$100K grant to benefit PJPII Academy

The new Pope John Paul II Catholic Academy, serving Dorchester and Mattapan, has been awarded a $100,000 grant from the Boston Foundation, one of the nation’s oldest and largest charitable community foundations.

The grant comes as a boost for the Campaign for Catholic Schools (CCS), which aims to raise $68 million to cover construction and renovation costs at the school’s five campuses as well the Teen Center at St. Peter’s in Dorchester. CCS currently has commitments of $47.2 million toward meeting that goal.

Kathleen F. Driscoll, the president of CCS, said the grant will be put toward increasing student academic achievement through the implementation of a comprehensive professional development program for its teachers. The academy aims to build teacher leadership capacity and to improve literacy in reading, writing, and mathematics.

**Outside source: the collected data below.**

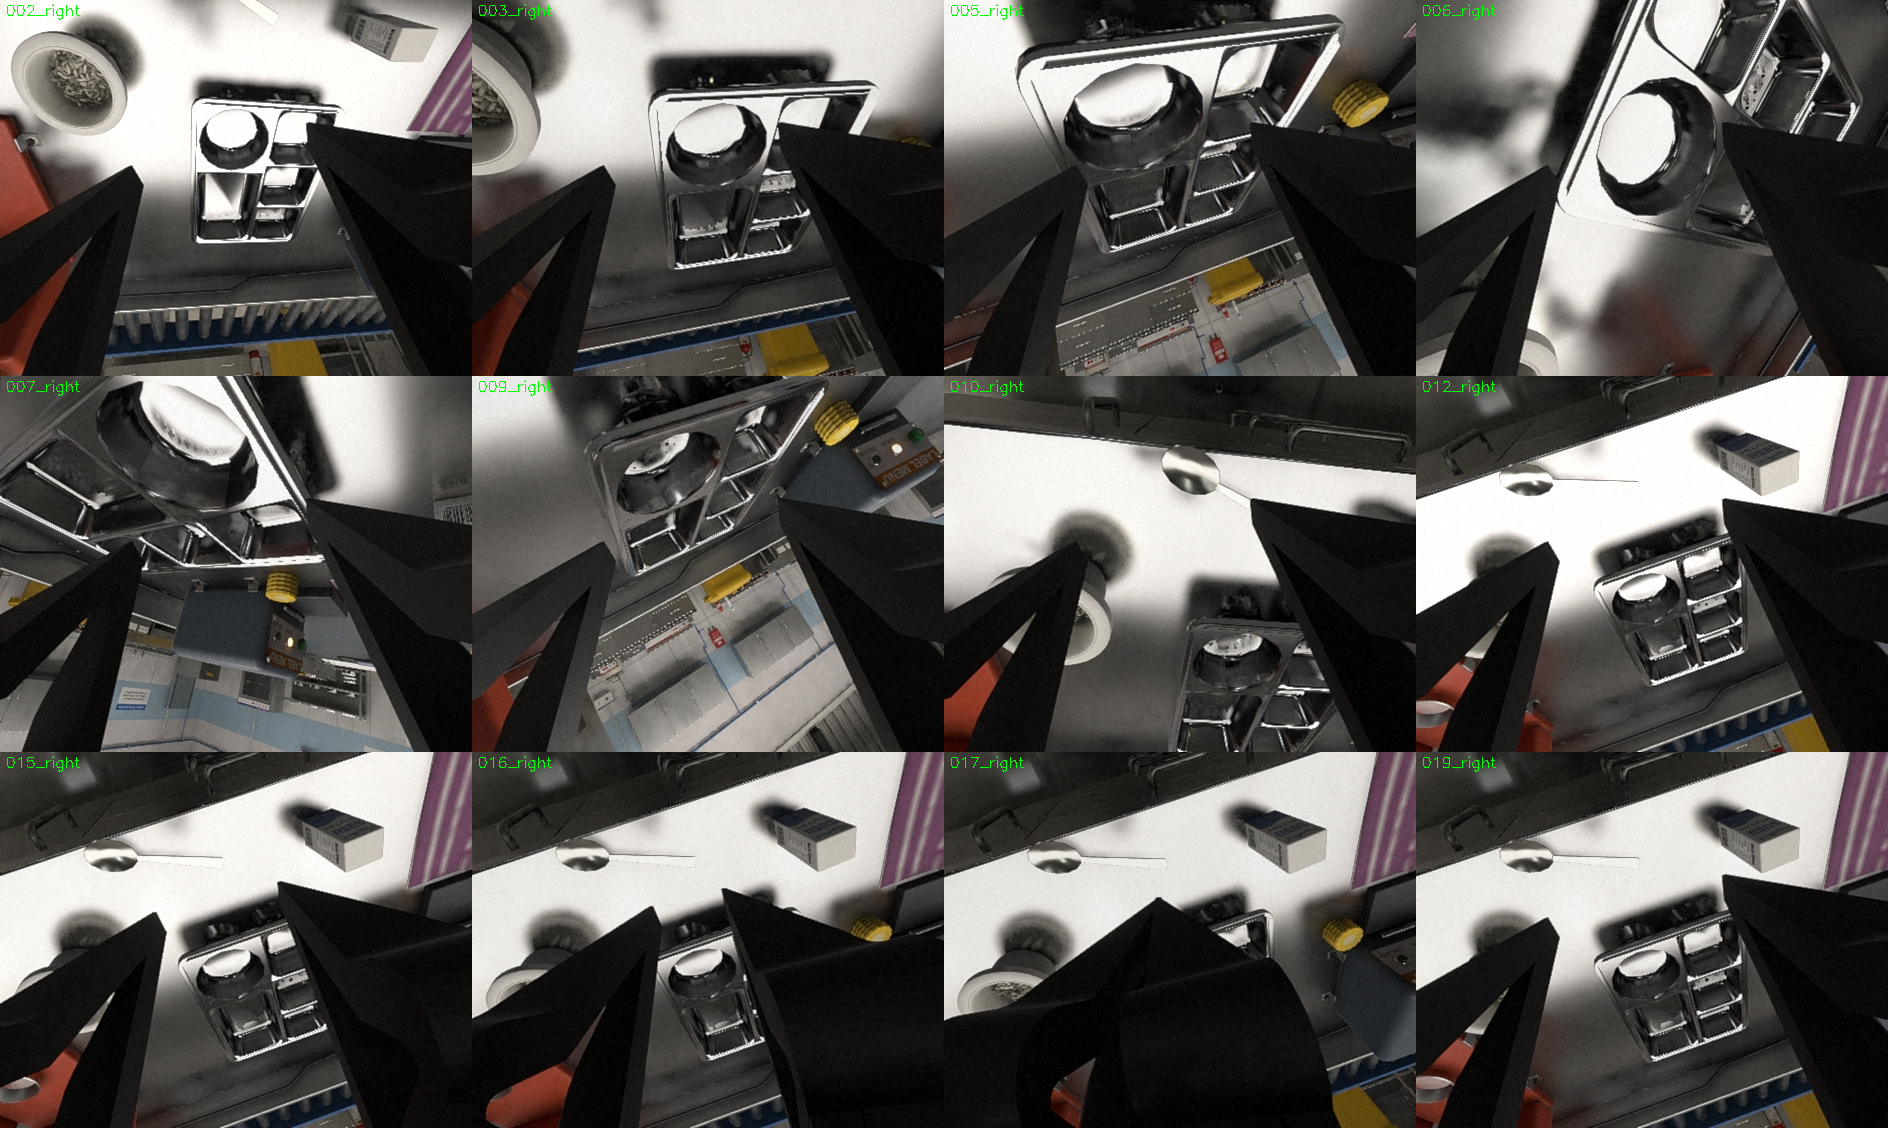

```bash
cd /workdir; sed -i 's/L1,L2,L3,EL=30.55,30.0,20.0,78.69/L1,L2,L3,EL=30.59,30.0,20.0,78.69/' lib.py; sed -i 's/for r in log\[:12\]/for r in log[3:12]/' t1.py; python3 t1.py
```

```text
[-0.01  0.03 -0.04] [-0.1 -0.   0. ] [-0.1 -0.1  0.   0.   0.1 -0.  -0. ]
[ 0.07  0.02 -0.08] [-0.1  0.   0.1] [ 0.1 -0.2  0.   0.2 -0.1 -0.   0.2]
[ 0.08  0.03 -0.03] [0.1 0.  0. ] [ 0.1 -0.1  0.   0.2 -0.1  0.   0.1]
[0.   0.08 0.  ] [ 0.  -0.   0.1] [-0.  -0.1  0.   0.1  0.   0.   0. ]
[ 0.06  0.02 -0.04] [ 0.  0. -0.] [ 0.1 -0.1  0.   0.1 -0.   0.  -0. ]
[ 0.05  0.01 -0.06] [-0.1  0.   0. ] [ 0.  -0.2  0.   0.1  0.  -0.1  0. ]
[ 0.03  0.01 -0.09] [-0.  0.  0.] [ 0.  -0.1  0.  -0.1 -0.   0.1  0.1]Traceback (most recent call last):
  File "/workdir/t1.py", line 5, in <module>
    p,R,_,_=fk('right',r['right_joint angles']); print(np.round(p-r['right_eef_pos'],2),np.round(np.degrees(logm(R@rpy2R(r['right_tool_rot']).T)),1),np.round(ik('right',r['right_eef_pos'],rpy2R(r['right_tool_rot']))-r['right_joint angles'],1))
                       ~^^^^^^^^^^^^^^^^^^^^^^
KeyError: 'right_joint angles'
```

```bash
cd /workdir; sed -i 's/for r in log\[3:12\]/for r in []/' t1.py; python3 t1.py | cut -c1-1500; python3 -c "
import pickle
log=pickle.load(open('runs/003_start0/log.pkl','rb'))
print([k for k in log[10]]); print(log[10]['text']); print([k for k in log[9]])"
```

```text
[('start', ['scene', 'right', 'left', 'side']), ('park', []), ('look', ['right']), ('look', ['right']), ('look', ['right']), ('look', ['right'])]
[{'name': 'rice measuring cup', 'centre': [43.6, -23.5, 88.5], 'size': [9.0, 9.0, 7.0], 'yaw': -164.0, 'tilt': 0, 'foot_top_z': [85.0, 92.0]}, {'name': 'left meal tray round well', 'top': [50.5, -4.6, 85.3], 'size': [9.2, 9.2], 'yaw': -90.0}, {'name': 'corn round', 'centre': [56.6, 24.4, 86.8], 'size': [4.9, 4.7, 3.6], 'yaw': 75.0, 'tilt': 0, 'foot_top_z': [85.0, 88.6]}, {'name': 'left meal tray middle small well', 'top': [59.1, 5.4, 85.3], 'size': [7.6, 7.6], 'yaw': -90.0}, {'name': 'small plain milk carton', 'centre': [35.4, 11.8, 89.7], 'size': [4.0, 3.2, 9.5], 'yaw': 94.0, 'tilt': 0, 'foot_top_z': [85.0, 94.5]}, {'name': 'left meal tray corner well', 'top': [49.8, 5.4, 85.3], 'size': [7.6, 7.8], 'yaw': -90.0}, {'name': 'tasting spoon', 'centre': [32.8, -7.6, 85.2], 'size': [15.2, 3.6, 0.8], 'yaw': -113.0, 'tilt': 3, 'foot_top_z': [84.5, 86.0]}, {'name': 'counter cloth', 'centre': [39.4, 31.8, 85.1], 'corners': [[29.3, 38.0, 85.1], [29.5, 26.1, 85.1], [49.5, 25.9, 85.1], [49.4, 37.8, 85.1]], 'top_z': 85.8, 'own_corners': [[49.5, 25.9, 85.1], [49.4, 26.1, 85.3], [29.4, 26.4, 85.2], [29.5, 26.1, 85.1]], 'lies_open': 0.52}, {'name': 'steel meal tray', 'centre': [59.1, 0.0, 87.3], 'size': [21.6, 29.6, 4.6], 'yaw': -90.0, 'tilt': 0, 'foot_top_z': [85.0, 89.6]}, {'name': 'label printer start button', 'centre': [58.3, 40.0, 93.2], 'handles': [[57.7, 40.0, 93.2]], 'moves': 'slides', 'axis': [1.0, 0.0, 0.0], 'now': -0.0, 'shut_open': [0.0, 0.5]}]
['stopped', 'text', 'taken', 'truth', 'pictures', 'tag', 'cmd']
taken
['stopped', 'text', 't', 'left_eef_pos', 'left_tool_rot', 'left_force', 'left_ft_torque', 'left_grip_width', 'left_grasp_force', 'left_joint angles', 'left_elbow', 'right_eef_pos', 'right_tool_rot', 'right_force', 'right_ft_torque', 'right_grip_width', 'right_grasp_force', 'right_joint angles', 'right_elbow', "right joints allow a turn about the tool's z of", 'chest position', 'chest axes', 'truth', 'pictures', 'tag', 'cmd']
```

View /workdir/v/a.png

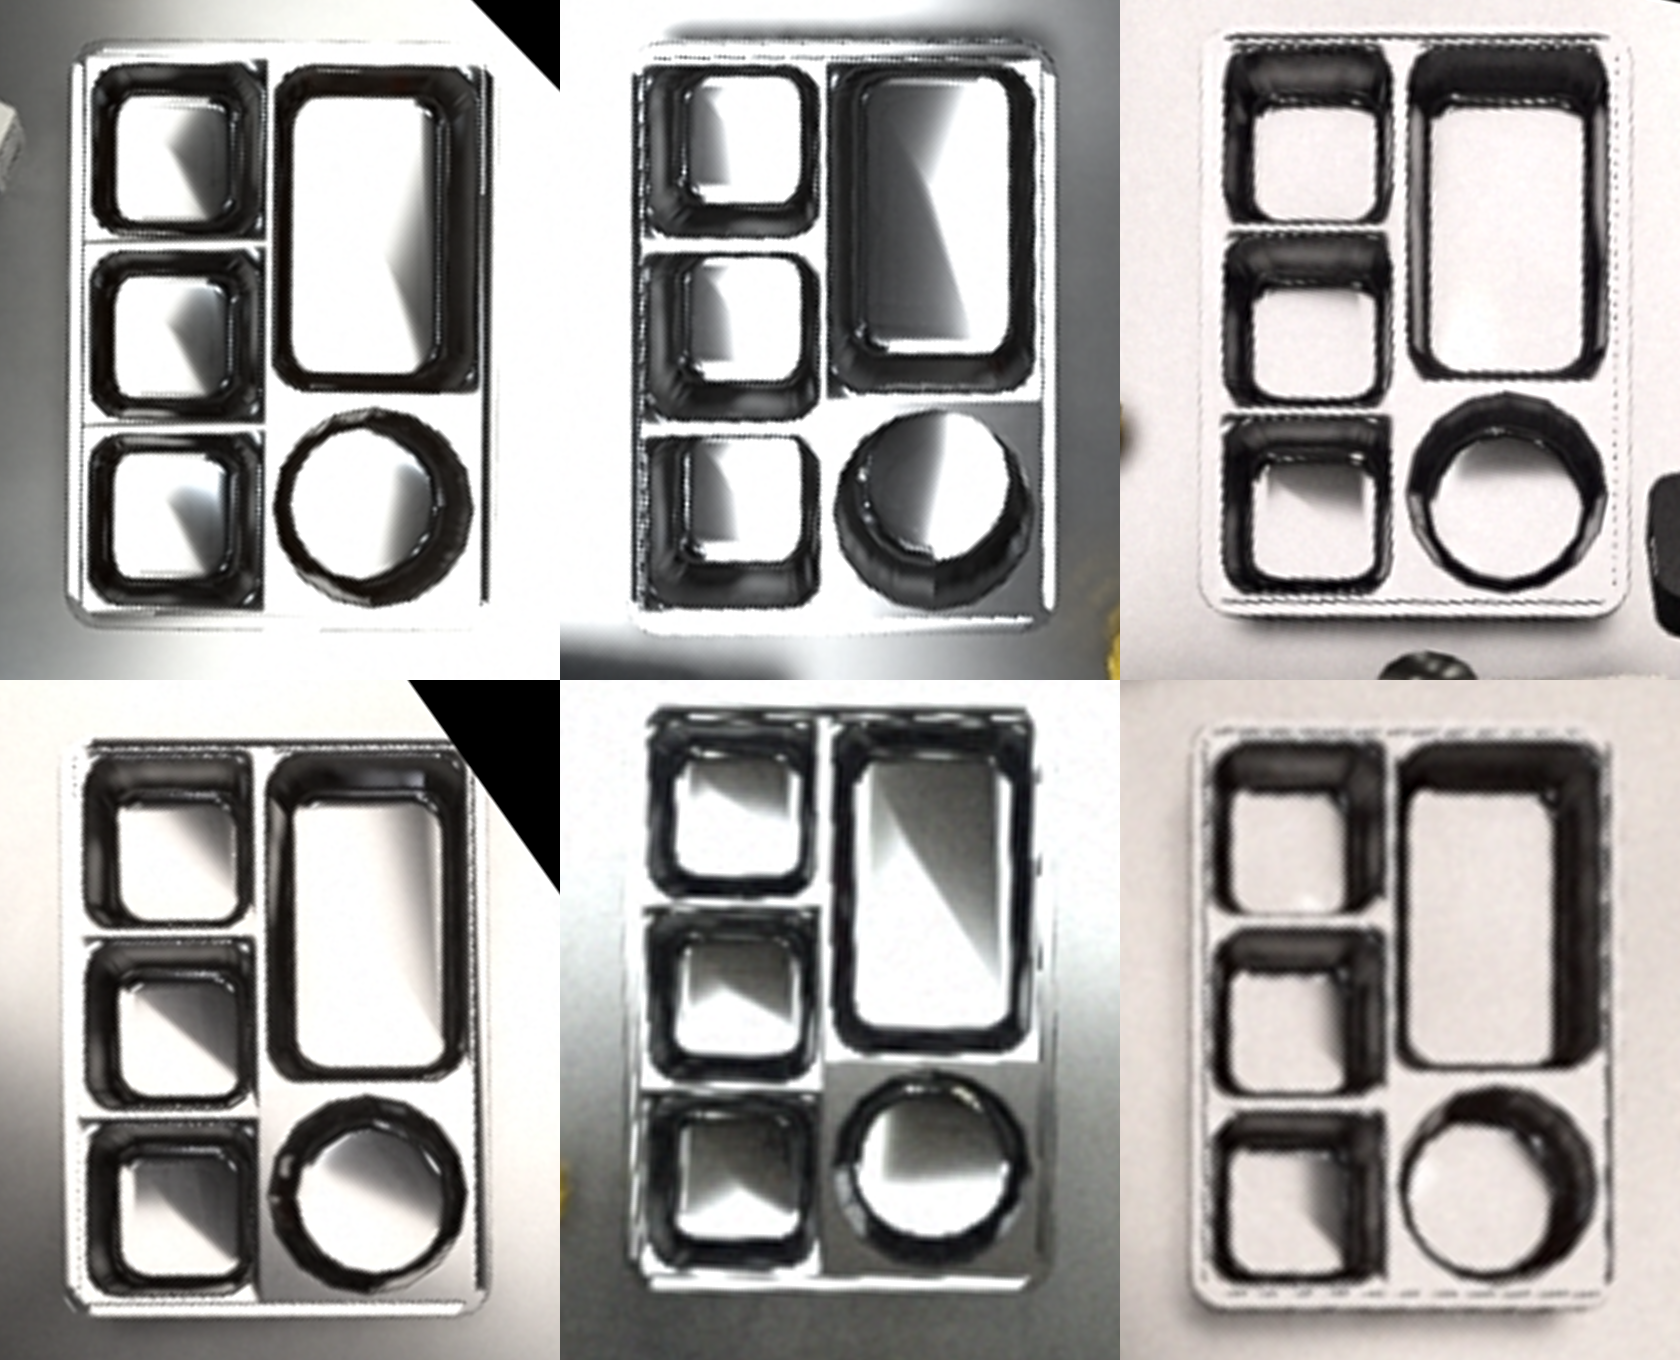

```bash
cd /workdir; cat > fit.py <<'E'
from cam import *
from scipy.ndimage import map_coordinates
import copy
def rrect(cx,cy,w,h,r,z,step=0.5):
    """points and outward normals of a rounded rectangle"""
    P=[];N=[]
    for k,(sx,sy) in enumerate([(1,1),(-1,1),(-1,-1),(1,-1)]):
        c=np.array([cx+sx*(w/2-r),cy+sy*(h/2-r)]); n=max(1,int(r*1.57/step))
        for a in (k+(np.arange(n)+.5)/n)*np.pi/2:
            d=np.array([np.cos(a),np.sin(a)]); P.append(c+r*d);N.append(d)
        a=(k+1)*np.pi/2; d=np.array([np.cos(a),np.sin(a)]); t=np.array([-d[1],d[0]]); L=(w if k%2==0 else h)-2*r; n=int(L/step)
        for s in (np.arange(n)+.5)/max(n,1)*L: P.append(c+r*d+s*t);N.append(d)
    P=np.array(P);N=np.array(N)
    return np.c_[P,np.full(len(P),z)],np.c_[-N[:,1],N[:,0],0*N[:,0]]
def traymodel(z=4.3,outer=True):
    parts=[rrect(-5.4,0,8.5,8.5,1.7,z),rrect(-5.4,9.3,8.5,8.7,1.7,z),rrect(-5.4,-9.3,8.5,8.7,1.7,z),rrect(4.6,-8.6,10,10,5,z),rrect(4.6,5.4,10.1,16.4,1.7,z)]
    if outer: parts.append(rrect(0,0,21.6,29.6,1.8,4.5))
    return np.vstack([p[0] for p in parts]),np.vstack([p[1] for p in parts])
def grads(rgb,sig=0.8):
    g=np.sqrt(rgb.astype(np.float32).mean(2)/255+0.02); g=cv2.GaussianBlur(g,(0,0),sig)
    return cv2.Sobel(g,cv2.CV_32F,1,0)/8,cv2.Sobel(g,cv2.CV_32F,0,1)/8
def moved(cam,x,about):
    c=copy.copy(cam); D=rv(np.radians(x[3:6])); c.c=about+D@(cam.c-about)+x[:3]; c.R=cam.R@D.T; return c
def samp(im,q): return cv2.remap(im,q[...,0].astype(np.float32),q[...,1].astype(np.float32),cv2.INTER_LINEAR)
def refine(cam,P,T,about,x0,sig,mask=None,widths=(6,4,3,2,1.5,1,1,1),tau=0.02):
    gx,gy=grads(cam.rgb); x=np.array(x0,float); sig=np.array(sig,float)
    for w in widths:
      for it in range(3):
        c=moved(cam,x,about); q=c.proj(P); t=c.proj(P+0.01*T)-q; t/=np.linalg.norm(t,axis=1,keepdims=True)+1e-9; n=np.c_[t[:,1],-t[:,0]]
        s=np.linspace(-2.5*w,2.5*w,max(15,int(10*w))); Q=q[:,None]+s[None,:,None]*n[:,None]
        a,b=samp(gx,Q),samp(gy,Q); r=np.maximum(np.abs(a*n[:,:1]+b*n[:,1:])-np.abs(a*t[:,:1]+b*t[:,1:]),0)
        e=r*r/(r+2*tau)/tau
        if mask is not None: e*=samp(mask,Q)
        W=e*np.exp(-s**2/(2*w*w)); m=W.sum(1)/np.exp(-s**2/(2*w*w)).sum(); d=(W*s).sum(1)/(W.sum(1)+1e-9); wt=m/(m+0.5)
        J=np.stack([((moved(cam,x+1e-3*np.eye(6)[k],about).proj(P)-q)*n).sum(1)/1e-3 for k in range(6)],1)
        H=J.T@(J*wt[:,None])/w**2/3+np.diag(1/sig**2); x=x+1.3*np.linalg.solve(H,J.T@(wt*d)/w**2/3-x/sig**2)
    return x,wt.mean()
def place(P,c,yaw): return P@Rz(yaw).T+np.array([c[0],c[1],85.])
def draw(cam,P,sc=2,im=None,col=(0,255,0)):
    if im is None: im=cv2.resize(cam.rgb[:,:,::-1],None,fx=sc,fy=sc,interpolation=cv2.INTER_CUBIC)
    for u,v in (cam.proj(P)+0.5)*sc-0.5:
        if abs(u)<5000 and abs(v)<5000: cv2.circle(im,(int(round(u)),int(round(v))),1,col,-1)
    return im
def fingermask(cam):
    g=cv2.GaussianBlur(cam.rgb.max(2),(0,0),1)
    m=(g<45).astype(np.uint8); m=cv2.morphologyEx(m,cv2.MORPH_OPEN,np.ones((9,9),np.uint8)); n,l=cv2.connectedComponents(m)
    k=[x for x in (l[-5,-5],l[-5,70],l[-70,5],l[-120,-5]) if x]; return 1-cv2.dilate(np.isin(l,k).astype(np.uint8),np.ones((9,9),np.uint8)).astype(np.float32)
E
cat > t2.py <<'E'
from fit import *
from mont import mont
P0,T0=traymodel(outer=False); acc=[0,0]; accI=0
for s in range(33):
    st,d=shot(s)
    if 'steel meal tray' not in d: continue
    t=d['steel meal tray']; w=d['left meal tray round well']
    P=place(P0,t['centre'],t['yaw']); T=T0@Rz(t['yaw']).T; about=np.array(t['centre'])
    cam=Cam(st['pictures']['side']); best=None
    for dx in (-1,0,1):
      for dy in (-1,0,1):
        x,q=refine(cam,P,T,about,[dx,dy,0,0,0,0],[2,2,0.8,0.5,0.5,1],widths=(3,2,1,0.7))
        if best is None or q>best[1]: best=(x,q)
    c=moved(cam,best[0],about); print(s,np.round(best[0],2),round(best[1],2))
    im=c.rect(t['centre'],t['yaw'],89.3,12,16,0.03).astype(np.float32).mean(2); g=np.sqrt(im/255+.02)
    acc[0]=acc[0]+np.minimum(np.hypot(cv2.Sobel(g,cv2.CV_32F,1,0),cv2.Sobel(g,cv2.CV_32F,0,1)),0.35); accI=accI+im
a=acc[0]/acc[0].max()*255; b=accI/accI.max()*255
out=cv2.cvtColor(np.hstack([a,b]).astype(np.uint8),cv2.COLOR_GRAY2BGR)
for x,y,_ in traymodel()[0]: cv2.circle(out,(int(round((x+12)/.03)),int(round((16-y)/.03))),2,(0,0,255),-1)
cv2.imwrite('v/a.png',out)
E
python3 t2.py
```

“The intent is to establish a culture where professional conversations take place about student learning throughout the academy at all levels,” Driscoll said of the K-8 school.

She added that through the new professional development program, “Pope John Paul II Catholic Academy will build a system and infrastructure that includes a set of instructional approaches that incorporate high standards, clear expectations for learning goals, collaborations among teachers, and a system of ongoing assessment and monitoring of student learning.”

Mary Russo, the school’s regional director, received word of the grant in December.

“It was a wonderful Christmas present to all of us,” she said.

“Our students will benefit most from this grant because their teachers will be more confident about their teaching and will be using exceptionally effective instructional practices,” said Russo. “There is no better determinant of a student’s success than excellent instruction in the classroom,” she said.

The Campaign for Catholic Schools, founded in 2007, is an outgrowth of the 2010 Initiative for Catholic Education, working to raise the private philanthropic support needed to rebuild Catholic schools in Greater Boston.

According to Russo, “One of the greatest things about the Boston Foundation is that they are grant makers who actually work with the grantees to make sure that the proposal is carried out and, further, that it is done well.”

The Boston Foundation has done so much through the years for the deserving children of Dorchester, Mattapan and neighboring areas in Boston and beyond. This latest award to Catholic schools is just one more way of giving under served children a chance for a brighter future, said Driscoll.

The school began implementing its three year long program earlier this month.